There’s much to love about this installment of The Undertaker-Edge rivalry. You can pinpoint The Undertaker’s dive, perhaps the most graceful in his storied WrestleMania career; the sinister manner in which The Rated-R Superstar worked over The Phenom’s hurt back; or referee Charles Robinson’s mad dash down the aisle, which was rendered meaningless when Edge kicked out at two and three-quarters. The Undertaker wound up preserving The Streak in a manner that was equal parts exhilarating and unbelievable, much like The Deadman himself. Although Edge Speared The Phenom, The Undertaker suddenly rose from the grave and locked in the Hell’s Gate for the submission victory. — JOHN CLAPP
See The Streak continue against Edge on WWE Network
Ladder Matches on The Grandest Stage of Them All tend to be great — no surprise there’s a bevy of them on this list — so the inaugural Money in the Bank Ladder Match, with its novel, game changing stipulation and can’t miss lineup of topflight athletes, Evel Knievels and a real-life monster, was bound to be excellent.
The second bout at WrestleMania 21 played out like a Michael Bay trailer with exploding robots replaced by guys like Christian and Kane.

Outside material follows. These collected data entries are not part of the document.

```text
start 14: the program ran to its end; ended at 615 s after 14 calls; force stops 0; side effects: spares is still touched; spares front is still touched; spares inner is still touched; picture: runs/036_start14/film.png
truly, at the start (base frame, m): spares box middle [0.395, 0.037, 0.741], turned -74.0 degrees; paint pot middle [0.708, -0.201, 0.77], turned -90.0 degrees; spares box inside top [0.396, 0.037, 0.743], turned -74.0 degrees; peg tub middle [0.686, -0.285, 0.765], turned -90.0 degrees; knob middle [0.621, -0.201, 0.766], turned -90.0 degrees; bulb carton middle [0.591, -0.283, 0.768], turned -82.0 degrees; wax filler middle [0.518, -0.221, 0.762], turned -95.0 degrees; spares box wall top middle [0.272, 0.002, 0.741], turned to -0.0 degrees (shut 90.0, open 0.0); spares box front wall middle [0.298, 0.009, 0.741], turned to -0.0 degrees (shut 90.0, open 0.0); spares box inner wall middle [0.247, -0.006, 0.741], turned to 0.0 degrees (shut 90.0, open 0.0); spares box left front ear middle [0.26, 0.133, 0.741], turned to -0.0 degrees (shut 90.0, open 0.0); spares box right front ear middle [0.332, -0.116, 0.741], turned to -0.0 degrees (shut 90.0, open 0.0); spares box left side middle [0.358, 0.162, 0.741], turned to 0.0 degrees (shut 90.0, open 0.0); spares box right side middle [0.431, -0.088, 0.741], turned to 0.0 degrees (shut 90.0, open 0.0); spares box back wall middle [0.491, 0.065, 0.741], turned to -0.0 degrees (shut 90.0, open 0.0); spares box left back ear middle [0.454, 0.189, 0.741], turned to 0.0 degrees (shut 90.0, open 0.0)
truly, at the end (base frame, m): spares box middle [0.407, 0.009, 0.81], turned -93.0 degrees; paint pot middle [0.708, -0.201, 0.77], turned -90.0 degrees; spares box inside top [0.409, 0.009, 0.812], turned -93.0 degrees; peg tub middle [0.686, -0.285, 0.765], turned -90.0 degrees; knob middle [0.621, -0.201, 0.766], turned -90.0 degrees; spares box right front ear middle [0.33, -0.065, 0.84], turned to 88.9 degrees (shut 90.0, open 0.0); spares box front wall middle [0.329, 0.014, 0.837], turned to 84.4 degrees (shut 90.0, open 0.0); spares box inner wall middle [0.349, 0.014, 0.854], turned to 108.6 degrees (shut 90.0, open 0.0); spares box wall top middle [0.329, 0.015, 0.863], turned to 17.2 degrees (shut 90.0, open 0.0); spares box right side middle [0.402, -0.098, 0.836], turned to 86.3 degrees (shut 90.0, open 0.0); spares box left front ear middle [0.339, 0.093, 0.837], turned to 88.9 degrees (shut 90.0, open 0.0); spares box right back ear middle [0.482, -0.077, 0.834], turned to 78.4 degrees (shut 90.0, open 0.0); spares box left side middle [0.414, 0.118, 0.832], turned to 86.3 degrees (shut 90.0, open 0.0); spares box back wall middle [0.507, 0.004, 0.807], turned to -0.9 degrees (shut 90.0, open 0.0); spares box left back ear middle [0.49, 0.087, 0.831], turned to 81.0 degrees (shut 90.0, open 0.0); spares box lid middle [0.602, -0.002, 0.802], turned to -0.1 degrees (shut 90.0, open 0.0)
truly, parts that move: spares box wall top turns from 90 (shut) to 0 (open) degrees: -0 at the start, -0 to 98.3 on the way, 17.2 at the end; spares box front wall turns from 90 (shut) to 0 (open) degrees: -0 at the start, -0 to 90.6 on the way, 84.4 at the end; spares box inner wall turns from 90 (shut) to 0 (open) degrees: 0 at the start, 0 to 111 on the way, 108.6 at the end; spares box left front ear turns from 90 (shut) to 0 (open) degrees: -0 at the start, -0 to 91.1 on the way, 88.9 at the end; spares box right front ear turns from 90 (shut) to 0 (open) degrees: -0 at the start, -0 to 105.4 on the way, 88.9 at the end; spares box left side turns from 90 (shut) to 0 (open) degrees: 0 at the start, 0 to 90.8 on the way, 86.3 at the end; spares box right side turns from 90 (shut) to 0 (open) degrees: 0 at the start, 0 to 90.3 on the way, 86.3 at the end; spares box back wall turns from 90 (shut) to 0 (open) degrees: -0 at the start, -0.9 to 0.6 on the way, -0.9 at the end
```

Fifteen minutes of gratuitous carnage led to Edge coming out on top — setting in motion what would become a defining run as a villain — but it was Shelton Benjamin who stole the show (and defied physics) by running up a diagonal ladder to deliver a diving clothesline to Jericho. This was the sports-entertainment equivalent of a Hollywood summer blockbuster. No wonder it spawned so many sequels. — RYAN MURPHY
Watch the birth of the Money in the Bank Ladder Match on WWE Network
WrestleMania XX’s WWE Championship Match had everything you’d want and expect from an Eddie Guerrero-Kurt Angle encounter. From blazing-fast takedowns and big suplexes to breathtaking near falls and even a little chicanery, it was all there.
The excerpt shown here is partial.